Here are the main issues I’m experiencing:

  • The model feels noticeably “less intelligent” than before.

  • Responses are more generic and less context-aware.

  • It often ignores previously provided project context or code structure.

  • Code completion quality has dropped, especially for multi-file reasoning.

  • Longer reasoning tasks now frequently produce shallow or incorrect answers.

  • Cursor has become much slower:

    • Higher latency before responses start

    • More freezes/stalls during generation

    • Slower indexing/search in large projects

  • Agent mode sometimes loops or loses track of the original task.

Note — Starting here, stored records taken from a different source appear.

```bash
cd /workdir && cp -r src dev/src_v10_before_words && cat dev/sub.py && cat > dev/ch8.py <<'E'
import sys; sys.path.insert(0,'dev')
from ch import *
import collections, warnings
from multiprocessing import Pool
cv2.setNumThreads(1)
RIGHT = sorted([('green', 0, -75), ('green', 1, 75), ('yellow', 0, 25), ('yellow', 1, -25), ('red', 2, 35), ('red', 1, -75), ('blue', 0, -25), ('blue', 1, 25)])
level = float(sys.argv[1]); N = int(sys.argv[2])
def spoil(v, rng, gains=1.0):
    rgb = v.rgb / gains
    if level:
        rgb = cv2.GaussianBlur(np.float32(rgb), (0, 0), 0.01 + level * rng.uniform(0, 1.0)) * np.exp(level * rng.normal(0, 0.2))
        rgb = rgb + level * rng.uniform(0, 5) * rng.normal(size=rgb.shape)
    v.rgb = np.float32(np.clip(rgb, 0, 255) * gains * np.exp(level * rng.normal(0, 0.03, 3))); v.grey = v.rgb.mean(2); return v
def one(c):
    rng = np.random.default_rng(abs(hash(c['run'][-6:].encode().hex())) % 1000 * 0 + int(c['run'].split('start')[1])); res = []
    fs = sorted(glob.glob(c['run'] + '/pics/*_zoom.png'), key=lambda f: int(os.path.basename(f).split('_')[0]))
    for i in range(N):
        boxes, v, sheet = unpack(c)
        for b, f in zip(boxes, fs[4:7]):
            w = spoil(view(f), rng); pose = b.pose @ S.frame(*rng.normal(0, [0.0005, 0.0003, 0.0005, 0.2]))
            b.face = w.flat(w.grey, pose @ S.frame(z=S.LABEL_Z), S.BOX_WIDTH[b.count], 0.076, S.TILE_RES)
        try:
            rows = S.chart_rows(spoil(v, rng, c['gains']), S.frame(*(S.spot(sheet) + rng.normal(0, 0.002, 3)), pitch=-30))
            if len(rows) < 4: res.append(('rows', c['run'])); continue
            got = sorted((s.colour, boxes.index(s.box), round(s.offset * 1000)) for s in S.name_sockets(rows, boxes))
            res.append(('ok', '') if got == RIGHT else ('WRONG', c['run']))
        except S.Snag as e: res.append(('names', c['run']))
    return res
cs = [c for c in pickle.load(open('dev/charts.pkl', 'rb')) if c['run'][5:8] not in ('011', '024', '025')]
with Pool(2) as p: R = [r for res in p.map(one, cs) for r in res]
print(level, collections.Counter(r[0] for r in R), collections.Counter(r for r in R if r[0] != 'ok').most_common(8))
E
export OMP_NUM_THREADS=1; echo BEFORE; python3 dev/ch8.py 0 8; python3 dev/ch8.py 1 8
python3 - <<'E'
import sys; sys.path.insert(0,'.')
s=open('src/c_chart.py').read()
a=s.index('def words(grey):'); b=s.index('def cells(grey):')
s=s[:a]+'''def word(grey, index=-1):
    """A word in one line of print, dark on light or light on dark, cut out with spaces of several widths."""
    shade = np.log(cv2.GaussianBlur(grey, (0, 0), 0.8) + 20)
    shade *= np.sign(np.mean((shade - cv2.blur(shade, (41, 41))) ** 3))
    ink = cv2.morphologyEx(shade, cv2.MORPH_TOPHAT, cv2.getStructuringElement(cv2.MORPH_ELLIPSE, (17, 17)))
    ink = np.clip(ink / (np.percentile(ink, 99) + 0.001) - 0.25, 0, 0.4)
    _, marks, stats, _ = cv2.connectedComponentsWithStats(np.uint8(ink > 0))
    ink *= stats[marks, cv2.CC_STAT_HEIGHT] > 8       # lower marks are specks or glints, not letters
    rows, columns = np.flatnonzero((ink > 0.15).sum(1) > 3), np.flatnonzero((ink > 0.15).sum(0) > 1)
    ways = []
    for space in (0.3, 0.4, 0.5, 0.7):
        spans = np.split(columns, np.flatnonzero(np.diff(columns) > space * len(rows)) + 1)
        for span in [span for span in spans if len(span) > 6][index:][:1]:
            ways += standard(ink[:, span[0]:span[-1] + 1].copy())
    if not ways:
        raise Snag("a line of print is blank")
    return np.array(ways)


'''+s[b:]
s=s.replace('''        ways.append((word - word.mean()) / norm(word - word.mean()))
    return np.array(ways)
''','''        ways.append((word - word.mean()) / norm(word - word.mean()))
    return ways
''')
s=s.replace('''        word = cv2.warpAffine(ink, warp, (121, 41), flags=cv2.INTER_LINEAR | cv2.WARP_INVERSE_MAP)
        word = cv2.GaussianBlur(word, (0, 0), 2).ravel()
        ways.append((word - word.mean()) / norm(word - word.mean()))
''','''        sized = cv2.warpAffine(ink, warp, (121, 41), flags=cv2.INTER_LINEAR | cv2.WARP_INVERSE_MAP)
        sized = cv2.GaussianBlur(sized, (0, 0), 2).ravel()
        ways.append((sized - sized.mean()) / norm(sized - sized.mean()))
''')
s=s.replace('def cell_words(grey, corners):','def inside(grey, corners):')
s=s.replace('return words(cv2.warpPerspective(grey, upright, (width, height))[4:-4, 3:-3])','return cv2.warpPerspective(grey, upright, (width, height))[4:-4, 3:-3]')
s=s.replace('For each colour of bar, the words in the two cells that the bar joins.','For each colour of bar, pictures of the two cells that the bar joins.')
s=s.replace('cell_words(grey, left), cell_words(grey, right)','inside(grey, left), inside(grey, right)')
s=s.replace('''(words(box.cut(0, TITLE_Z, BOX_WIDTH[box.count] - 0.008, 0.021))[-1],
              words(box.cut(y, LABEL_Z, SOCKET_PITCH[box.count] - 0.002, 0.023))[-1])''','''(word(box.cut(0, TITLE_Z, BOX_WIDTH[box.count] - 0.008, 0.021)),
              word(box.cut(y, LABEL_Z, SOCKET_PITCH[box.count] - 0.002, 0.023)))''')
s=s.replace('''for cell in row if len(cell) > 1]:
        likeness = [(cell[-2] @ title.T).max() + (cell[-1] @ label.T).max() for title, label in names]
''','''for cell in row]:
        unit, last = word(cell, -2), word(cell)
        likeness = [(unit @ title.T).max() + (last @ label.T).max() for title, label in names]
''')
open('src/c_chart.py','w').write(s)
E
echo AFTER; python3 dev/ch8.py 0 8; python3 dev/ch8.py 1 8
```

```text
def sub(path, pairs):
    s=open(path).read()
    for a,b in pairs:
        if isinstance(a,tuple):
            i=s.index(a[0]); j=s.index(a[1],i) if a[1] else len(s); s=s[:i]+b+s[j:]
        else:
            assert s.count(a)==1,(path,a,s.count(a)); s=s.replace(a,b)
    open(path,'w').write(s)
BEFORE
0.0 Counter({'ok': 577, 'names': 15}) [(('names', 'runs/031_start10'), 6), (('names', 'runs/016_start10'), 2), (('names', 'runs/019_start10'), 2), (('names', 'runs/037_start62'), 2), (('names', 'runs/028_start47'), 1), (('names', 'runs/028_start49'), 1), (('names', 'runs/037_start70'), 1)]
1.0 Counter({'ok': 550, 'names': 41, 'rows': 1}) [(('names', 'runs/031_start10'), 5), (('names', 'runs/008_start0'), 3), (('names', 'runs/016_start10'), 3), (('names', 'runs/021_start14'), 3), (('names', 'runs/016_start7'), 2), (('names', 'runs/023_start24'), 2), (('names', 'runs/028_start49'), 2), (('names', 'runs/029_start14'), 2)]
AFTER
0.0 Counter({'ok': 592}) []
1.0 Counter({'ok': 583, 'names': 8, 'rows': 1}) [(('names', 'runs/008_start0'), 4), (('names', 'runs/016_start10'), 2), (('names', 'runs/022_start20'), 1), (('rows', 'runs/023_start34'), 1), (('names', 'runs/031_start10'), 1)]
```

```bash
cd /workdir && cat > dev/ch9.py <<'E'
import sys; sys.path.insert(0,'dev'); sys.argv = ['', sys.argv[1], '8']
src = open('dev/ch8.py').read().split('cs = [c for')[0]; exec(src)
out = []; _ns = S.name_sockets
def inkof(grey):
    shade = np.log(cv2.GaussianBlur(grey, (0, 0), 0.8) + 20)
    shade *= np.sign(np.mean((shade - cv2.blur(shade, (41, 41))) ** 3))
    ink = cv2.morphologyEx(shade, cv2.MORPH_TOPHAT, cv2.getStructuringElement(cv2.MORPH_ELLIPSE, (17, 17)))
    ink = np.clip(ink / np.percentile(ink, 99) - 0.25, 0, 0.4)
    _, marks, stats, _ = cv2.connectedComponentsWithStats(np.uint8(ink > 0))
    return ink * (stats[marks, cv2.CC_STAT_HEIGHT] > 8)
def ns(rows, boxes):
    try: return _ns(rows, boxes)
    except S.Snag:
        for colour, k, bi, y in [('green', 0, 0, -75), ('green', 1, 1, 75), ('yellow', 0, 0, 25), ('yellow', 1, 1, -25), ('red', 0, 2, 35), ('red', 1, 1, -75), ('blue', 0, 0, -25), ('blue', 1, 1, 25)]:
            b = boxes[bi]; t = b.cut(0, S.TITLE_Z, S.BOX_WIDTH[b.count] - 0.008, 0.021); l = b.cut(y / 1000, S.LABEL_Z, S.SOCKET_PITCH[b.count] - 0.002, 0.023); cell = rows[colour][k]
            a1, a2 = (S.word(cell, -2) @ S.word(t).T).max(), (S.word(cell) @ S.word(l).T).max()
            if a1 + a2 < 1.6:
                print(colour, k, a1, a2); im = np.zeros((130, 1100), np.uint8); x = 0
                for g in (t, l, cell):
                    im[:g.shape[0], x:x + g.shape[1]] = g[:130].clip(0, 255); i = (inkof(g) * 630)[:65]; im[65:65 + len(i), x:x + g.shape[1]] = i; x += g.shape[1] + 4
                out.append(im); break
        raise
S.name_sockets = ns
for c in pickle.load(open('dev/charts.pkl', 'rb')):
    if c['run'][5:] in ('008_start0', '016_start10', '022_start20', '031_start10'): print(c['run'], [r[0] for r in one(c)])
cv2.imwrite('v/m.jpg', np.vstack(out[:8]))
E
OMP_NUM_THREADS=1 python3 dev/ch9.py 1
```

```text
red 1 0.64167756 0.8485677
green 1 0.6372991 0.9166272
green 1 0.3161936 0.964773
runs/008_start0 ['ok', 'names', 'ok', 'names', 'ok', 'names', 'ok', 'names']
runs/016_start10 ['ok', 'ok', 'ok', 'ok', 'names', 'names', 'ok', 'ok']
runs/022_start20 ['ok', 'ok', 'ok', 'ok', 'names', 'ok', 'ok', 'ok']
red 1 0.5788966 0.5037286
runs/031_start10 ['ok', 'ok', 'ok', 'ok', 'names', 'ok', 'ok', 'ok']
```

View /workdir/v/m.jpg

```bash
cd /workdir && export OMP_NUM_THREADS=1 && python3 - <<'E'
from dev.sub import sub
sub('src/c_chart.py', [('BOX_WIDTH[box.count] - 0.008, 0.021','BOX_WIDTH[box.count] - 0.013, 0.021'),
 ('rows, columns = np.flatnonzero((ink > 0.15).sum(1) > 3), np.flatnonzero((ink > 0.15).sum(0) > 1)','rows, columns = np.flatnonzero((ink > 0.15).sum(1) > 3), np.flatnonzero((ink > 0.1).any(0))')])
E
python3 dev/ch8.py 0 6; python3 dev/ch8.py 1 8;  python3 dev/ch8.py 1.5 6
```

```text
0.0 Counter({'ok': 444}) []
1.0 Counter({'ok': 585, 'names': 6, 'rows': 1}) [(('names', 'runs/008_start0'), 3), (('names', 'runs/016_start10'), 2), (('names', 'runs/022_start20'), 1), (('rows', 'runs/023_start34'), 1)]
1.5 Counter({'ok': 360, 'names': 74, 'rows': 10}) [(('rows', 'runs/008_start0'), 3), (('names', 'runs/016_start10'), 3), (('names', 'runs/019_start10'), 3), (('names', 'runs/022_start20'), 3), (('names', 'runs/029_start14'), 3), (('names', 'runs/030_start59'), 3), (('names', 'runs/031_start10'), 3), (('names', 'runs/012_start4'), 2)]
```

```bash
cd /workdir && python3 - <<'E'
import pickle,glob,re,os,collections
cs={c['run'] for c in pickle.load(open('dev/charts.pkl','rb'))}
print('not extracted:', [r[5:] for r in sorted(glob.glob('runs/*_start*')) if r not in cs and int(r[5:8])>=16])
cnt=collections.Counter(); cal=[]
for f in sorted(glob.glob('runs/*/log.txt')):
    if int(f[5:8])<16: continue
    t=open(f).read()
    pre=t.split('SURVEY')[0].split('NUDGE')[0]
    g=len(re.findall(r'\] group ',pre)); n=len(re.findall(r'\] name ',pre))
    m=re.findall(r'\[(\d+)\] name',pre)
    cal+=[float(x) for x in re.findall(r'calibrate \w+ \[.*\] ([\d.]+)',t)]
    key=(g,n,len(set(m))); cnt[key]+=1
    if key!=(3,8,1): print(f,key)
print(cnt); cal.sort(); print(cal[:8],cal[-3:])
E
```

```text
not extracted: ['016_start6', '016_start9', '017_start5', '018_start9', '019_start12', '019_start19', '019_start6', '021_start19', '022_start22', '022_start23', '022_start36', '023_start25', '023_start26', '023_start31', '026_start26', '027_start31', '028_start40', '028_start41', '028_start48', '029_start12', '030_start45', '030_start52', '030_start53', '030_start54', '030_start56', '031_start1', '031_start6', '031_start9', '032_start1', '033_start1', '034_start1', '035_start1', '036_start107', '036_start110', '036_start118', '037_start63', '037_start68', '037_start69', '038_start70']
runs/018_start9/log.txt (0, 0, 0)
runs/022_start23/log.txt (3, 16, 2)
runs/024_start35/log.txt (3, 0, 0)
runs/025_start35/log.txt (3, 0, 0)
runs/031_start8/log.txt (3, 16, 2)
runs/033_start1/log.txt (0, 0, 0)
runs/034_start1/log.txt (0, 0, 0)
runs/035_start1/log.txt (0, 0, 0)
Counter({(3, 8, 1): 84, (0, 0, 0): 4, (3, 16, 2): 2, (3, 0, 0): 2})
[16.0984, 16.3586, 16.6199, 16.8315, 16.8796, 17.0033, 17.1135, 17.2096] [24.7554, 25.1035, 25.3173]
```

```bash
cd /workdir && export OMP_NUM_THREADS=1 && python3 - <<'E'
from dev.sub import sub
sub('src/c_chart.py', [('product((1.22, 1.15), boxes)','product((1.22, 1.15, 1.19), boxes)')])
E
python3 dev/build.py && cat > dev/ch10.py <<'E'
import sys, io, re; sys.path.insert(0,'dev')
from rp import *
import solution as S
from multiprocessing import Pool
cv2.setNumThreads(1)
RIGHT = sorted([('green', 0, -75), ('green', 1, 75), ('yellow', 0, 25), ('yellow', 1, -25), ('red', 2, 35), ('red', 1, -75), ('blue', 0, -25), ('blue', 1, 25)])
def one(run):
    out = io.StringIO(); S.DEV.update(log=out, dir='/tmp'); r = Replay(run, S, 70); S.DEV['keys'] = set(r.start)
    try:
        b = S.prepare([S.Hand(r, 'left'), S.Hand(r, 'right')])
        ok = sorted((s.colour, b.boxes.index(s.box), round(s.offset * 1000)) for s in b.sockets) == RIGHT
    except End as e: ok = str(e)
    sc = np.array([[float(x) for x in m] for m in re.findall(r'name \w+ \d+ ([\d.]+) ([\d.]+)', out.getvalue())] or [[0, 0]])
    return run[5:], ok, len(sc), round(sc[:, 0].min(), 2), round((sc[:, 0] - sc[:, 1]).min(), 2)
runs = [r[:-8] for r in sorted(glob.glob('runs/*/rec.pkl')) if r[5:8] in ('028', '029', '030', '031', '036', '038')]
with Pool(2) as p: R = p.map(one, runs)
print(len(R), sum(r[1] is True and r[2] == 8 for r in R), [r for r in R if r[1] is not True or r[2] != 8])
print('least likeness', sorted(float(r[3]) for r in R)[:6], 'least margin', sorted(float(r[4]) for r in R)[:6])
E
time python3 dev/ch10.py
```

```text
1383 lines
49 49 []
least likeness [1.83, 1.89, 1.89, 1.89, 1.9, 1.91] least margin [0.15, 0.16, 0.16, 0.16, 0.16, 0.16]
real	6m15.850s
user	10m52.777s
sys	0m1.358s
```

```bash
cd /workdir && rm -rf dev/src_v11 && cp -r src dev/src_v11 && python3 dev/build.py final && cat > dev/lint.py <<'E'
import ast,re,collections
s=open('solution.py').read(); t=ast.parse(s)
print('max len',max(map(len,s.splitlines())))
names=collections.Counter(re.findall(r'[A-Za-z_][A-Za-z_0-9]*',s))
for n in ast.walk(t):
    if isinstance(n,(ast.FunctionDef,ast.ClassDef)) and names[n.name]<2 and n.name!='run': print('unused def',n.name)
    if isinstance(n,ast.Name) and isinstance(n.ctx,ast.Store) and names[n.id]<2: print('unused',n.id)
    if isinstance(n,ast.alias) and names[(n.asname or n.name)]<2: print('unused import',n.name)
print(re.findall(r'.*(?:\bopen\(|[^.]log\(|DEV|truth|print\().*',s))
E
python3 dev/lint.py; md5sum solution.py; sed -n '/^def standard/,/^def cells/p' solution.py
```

  • Large codebases that previously worked smoothly now feel difficult to work with.

My environment:

  • Large Python/robotics codebases

  • RL training pipelines

  • Multi-file projects with long context windows

  • Frequent terminal + code editing + AI agent workflows

This degradation has become noticeable enough that it’s impacting productivity.

Could the team clarify:

  1. Whether there were recent model/backend changes affecting performance?

  2. Whether context window handling or agent memory behavior changed?

  3. Any recommended settings or configurations to restore previous performance?

  4. Whether there are known issues related to slower inference or degraded reasoning quality?

I really appreciate Cursor and hope the experience can return to the level it previously had.

Thanks.

Hi @LiuChaoqun2022, one quick thing you could try would be to empty or copy out your chat data out of your current installation and see if the issue persist, chat historic are loaded at every boot of cursor, for me, at a time, it represented more than 25 Gb of data being loaded at every start of Cursor, after copying it out my instance returned as fresh as what it was before, old chat instance are saved in state.vscdb fil, you can find it at ~cursor\user\globalStorage, if it’s really big, try as I said.. if not, we will have to dig more to find to root issue.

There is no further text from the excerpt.